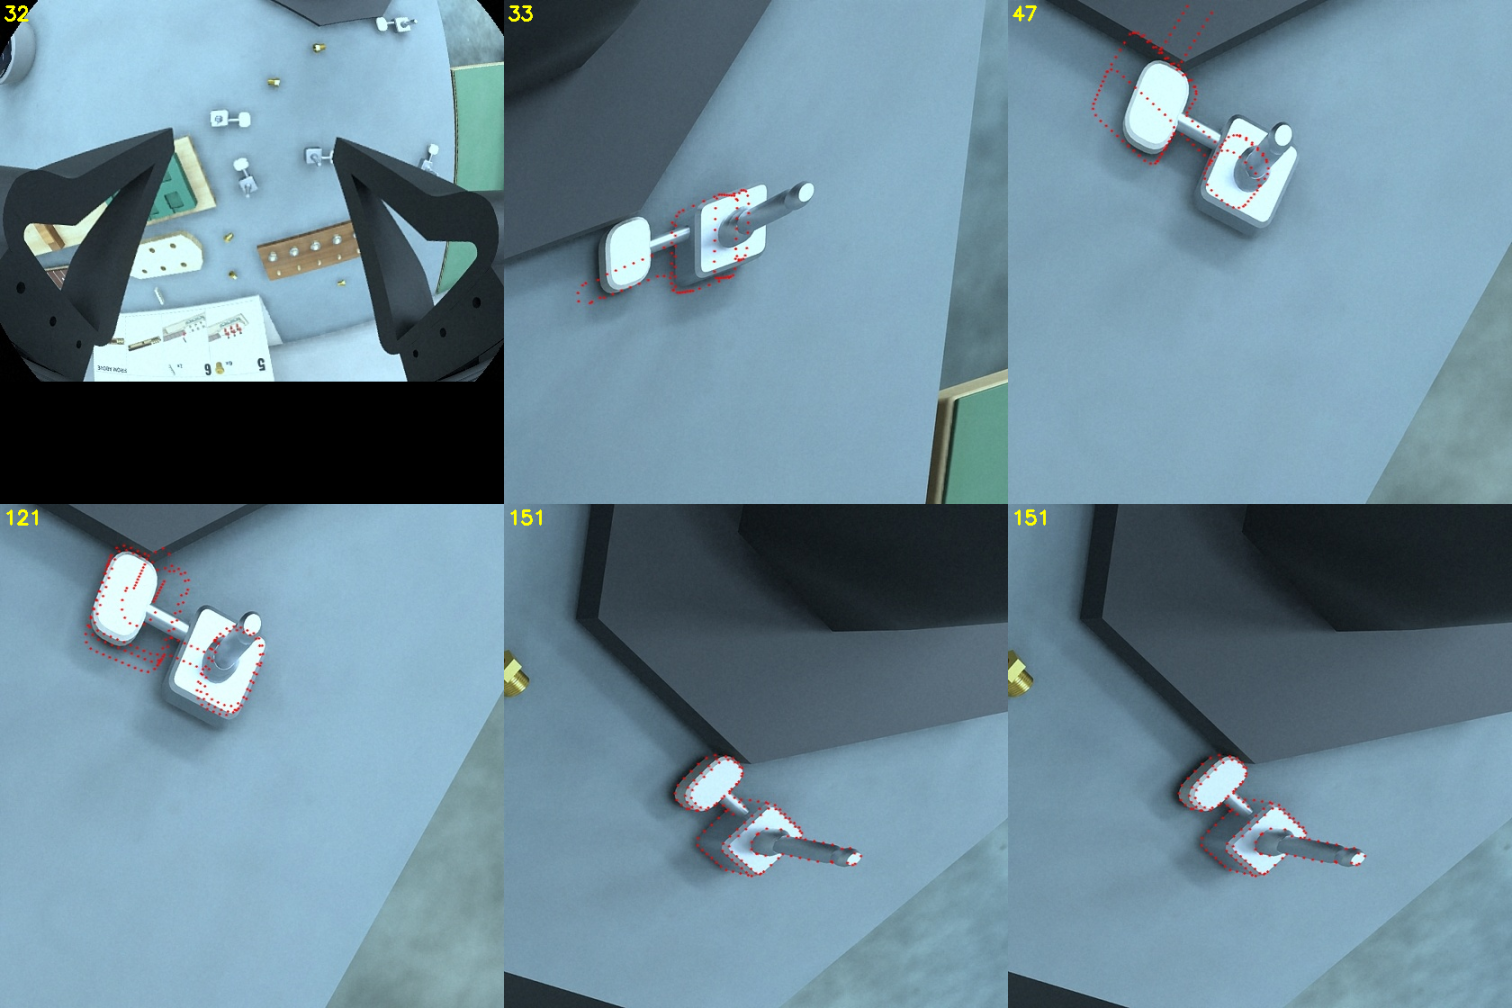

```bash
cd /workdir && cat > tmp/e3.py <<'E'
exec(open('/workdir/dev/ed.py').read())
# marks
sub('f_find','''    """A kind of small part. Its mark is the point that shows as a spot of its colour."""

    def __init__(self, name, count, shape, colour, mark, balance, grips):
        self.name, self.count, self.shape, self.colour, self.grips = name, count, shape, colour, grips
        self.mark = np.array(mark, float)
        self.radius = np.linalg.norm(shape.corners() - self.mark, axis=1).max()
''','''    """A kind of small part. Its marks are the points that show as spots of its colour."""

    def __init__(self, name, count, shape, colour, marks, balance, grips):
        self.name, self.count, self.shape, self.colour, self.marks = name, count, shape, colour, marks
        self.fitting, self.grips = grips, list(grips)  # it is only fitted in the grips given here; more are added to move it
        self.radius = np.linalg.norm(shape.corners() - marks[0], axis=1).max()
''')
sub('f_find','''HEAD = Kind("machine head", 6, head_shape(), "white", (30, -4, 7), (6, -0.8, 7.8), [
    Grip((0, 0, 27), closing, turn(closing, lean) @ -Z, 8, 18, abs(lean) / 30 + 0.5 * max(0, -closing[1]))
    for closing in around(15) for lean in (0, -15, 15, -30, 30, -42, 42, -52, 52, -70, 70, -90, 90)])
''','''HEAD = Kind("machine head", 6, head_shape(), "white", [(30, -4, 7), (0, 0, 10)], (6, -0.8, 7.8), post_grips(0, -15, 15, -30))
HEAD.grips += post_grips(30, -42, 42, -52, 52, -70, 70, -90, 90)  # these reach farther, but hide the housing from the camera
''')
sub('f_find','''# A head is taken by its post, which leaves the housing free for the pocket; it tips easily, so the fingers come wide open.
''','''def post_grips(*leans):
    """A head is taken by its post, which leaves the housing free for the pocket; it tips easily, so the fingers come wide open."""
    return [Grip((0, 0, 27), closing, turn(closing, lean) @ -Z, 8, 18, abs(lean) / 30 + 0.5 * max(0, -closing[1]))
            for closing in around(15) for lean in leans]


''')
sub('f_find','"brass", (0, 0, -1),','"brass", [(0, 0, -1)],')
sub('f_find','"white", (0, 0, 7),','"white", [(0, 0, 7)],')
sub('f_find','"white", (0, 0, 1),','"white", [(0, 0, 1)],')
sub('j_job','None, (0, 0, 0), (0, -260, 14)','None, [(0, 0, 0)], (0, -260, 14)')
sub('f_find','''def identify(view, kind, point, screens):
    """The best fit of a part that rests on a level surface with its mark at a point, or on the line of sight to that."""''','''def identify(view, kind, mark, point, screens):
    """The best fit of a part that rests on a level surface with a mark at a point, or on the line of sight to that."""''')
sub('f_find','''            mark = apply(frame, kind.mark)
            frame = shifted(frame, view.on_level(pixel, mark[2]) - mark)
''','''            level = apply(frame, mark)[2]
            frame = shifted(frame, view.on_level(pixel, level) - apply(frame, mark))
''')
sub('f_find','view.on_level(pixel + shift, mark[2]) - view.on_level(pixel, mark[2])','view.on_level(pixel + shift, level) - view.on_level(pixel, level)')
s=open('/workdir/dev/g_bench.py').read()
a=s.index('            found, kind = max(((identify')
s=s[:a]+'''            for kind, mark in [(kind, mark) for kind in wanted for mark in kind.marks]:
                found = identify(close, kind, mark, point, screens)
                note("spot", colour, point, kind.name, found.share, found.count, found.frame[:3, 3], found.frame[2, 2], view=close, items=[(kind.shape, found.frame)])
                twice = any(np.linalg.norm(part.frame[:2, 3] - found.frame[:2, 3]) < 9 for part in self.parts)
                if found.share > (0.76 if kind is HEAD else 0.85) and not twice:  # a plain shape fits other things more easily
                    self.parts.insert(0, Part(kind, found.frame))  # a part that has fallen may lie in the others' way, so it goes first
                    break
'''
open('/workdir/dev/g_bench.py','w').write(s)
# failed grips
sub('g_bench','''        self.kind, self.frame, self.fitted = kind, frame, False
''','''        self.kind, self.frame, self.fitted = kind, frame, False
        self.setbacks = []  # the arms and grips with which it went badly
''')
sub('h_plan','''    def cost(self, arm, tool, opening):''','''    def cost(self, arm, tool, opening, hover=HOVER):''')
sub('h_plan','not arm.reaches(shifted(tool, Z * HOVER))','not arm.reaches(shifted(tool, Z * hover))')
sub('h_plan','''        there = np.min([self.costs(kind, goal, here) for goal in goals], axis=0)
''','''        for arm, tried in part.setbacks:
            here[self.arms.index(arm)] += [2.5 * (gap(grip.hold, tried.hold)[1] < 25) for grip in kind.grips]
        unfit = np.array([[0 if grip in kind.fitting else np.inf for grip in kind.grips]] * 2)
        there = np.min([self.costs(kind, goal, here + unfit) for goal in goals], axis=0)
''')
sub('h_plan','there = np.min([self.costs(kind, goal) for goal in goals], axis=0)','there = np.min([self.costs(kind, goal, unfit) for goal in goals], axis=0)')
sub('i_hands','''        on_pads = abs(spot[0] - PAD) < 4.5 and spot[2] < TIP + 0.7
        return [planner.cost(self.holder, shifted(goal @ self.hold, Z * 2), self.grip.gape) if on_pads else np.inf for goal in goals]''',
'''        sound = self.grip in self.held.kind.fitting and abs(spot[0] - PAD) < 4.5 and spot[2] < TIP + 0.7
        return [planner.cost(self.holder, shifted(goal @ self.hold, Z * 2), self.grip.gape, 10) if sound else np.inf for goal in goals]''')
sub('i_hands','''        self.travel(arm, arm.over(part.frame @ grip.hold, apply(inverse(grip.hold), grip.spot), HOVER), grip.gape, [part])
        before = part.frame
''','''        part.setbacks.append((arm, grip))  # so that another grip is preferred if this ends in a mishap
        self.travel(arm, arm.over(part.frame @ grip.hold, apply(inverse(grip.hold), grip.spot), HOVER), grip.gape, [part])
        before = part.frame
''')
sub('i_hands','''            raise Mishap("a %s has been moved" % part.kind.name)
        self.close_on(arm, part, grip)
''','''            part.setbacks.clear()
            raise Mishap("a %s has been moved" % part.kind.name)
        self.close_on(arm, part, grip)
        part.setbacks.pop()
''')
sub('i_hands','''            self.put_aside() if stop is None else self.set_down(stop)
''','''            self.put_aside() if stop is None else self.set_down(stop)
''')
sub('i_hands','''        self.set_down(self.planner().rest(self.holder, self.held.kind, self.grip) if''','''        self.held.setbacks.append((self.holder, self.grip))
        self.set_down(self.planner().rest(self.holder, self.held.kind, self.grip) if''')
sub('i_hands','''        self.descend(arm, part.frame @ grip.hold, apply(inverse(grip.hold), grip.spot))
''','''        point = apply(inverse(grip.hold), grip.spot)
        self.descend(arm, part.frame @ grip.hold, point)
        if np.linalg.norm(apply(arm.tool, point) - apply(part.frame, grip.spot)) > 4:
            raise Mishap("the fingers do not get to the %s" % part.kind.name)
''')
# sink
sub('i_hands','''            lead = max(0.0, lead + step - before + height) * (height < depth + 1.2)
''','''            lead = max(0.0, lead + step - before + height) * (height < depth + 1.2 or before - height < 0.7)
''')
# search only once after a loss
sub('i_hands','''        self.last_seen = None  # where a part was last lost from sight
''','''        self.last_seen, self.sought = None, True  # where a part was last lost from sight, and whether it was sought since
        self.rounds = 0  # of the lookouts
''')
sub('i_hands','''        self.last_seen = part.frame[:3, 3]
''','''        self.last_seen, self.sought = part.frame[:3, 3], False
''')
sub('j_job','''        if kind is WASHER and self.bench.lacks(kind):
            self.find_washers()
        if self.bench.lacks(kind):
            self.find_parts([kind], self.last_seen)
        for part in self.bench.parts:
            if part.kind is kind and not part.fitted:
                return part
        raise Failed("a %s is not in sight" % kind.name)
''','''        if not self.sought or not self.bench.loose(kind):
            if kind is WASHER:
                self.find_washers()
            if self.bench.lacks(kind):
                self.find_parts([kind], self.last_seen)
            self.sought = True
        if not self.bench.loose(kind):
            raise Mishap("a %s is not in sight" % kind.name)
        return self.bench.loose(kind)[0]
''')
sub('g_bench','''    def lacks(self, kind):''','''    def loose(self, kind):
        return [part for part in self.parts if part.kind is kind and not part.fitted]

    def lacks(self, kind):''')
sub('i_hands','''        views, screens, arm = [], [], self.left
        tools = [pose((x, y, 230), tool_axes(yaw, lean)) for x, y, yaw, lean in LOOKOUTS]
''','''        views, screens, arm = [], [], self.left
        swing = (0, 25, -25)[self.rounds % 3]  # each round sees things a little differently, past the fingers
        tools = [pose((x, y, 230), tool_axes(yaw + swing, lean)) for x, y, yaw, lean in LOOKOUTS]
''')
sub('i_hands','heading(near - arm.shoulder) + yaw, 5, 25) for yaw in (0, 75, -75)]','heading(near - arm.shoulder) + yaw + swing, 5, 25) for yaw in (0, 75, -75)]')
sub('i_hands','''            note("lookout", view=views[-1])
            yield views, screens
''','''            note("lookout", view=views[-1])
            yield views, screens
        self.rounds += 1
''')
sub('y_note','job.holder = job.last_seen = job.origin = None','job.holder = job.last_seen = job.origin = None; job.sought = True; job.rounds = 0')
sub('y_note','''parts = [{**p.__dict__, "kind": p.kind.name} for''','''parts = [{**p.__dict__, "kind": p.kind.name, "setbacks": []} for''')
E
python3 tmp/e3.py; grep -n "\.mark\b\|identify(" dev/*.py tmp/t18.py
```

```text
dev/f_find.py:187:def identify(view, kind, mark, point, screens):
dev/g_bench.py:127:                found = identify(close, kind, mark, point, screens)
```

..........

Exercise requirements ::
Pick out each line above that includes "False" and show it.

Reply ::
sub('g_bench','''        self.kind, self.frame, self.fitted = kind, frame, False
''','''        self.kind, self.frame, self.fitted = kind, frame, False
''','''        self.last_seen, self.sought = part.frame[:3, 3], False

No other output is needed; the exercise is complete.